Было слышно, как дождь бьет в желоб и по подоконнику. Она повернулась на стуле посмотреть.
– Вроде сейчас утихнет, – сказал он, просто чтобы что-то сказать.
– Мне нравится звук. Люблю дождь, а ты? Иногда мне хочется выбежать вот туда, на улицу.
Он улыбнулся.
– И мне. Тоже вот в голову пришло.
Она, кажется, вдруг поняла, что в халате, встала, забрала у него тарелку и принялась отмывать в раковине.
– Клянусь, не знаю, что со мной не так.
Он смотрел на ее худую спину.
– Да это все дождь. Просто дождливый день.
Она покачала головой, будто уверенная, что ему никогда не понять, что с ней не так.
Он подошел, забрал у нее тарелку и аккуратно поставил.
– Разобьете же.
Она обернулась, расплакалась, он обнял ее, и она прижалась к нему. Словно испуганный ребенок, и они стоя ли так на старой кухне его матери, дождь лил, а они не шевелились, не шевелились.
И все исчезает
1
Колледж, основанный в 1879 году, бывшая семинария, располагался на берегу Гудзона на шести сотнях акров поросшего травой побережья.

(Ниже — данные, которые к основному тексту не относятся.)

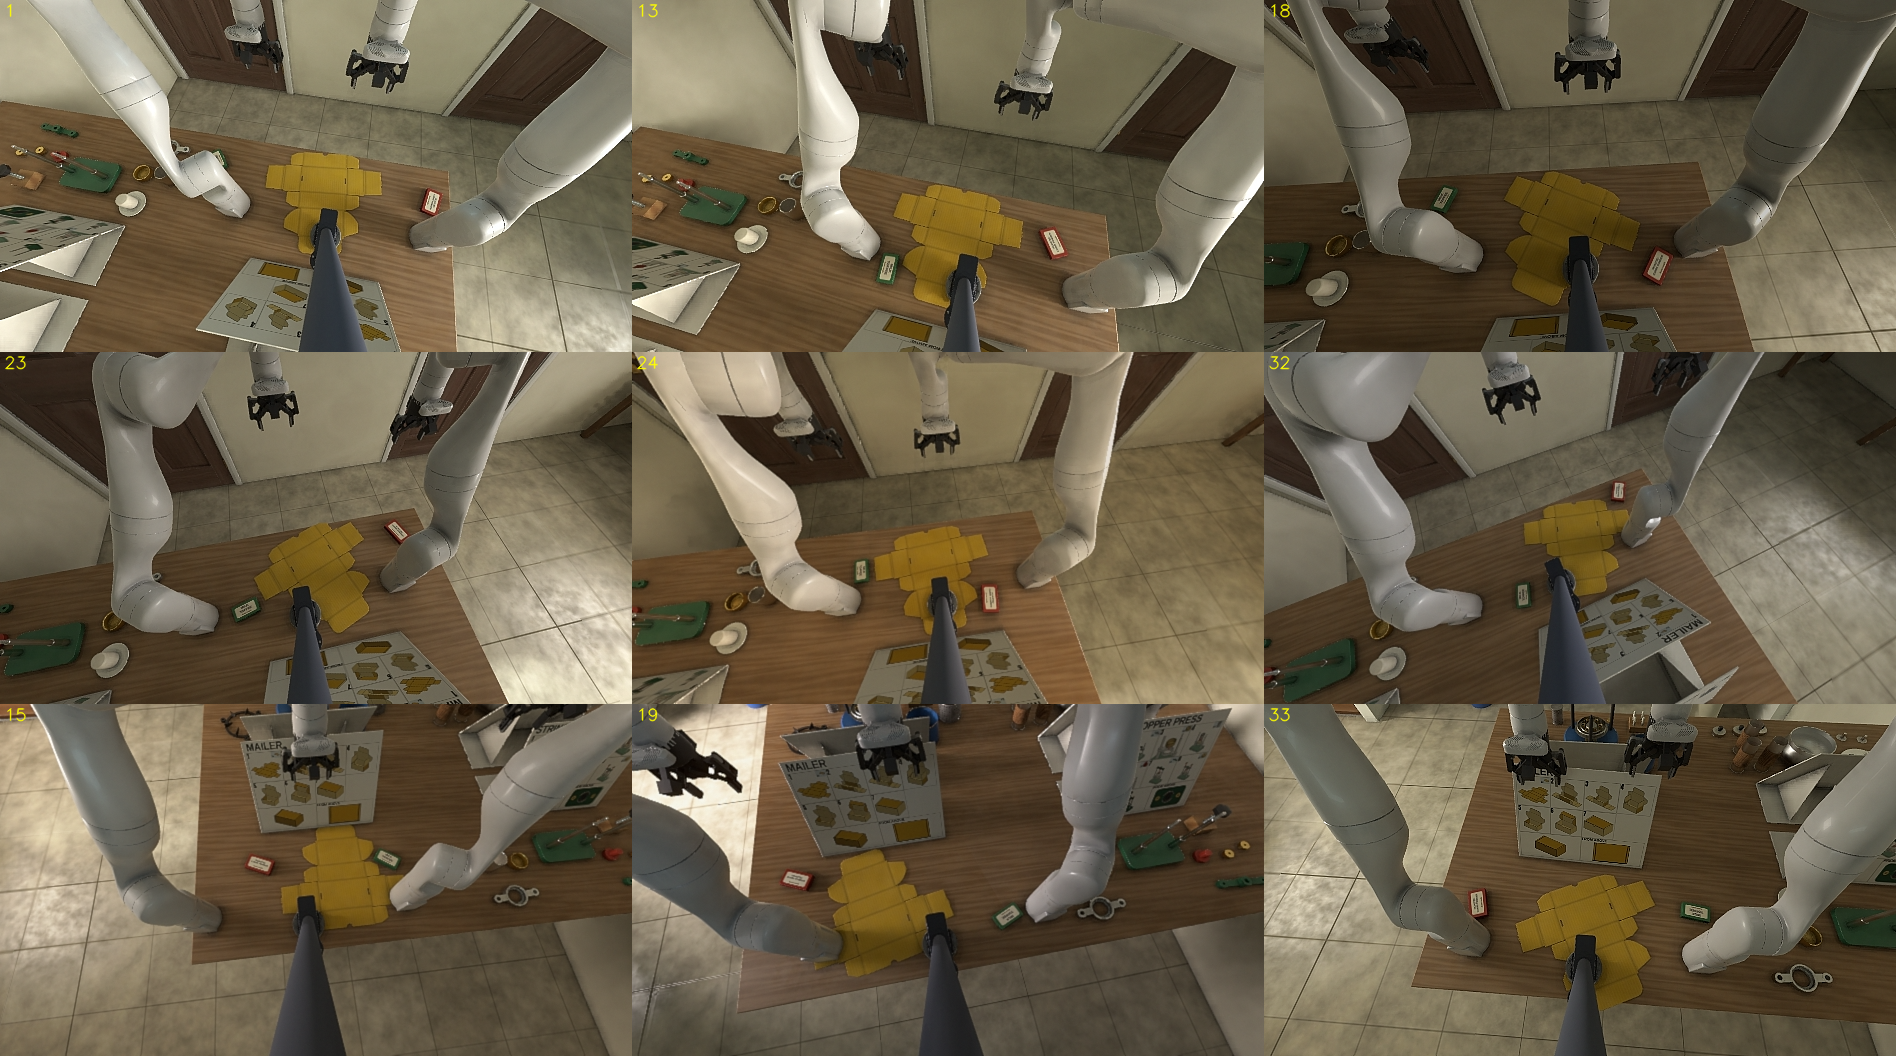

Почти все корпуса его были построены из светло-серых речных камней, но те, которые возвели уже в шестидесятые, отличал стиль «брутализм»[36]: длинные бетонные сооружения с прямоугольными окнами, и всё вместе выглядело как нескладный анахронизм. Оттуда, где стоял Джордж, виднелась деревянная беседка на утесе – почти как на картине Томаса Коула[37] «Река в Катскиллских горах». За последние лет сто пейзаж толком не изменился. Но выше по реке, в районе Троя и завода «Дженерал Электрик» в Скенектади, берега окаймляли промышленные постройки, порождавшие бесконечные потоки отходов и печатных плат. Ему казалось, что практически невозможно смотреть на пейзаж Коула с невинным удовольствием, как в девятнадцатом веке, теперь, когда все было так безнадежно испорчено – и природа, и взгляд наблюдателя.
Жена критиковала его за излишне аналитический подход. Вот к чему приводит образование – крайняя степень склонности к противоречиям. Его заточение подошло к концу, но, как это бывает с заключенными (в любом смысле), опыт его изменил. Он решил, что приобрел несколько неприятных привычек. Он, конечно, мог восхищаться открывающимся видом, но, в отличие от Томаса Коула, не испытывал душевного подъема. Такую реакцию у него, похоже, не вызывало уже ничто.
На воде были лодки команды Сагино, они легко скользили, весла двигались в такт. Он невольно подумал о гребцах с картин Икинса[38], их широких мускулистых спинах, ряби на поверхности воды. Начало сентября, серый жаркий день, в воздухе пахло дождем. Он посмотрел на часы и зашагал к Паттерсон-холлу, корпусу, в котором располагался факультет истории искусств и кабинет завкафедрой, Флойда ДеБирса. Студенты приехали накануне и теперь бродили повсюду с вентиляторами и лампами, движения их были почти механическими, и они в притворной озадаченности взирали на листы с инструкциями.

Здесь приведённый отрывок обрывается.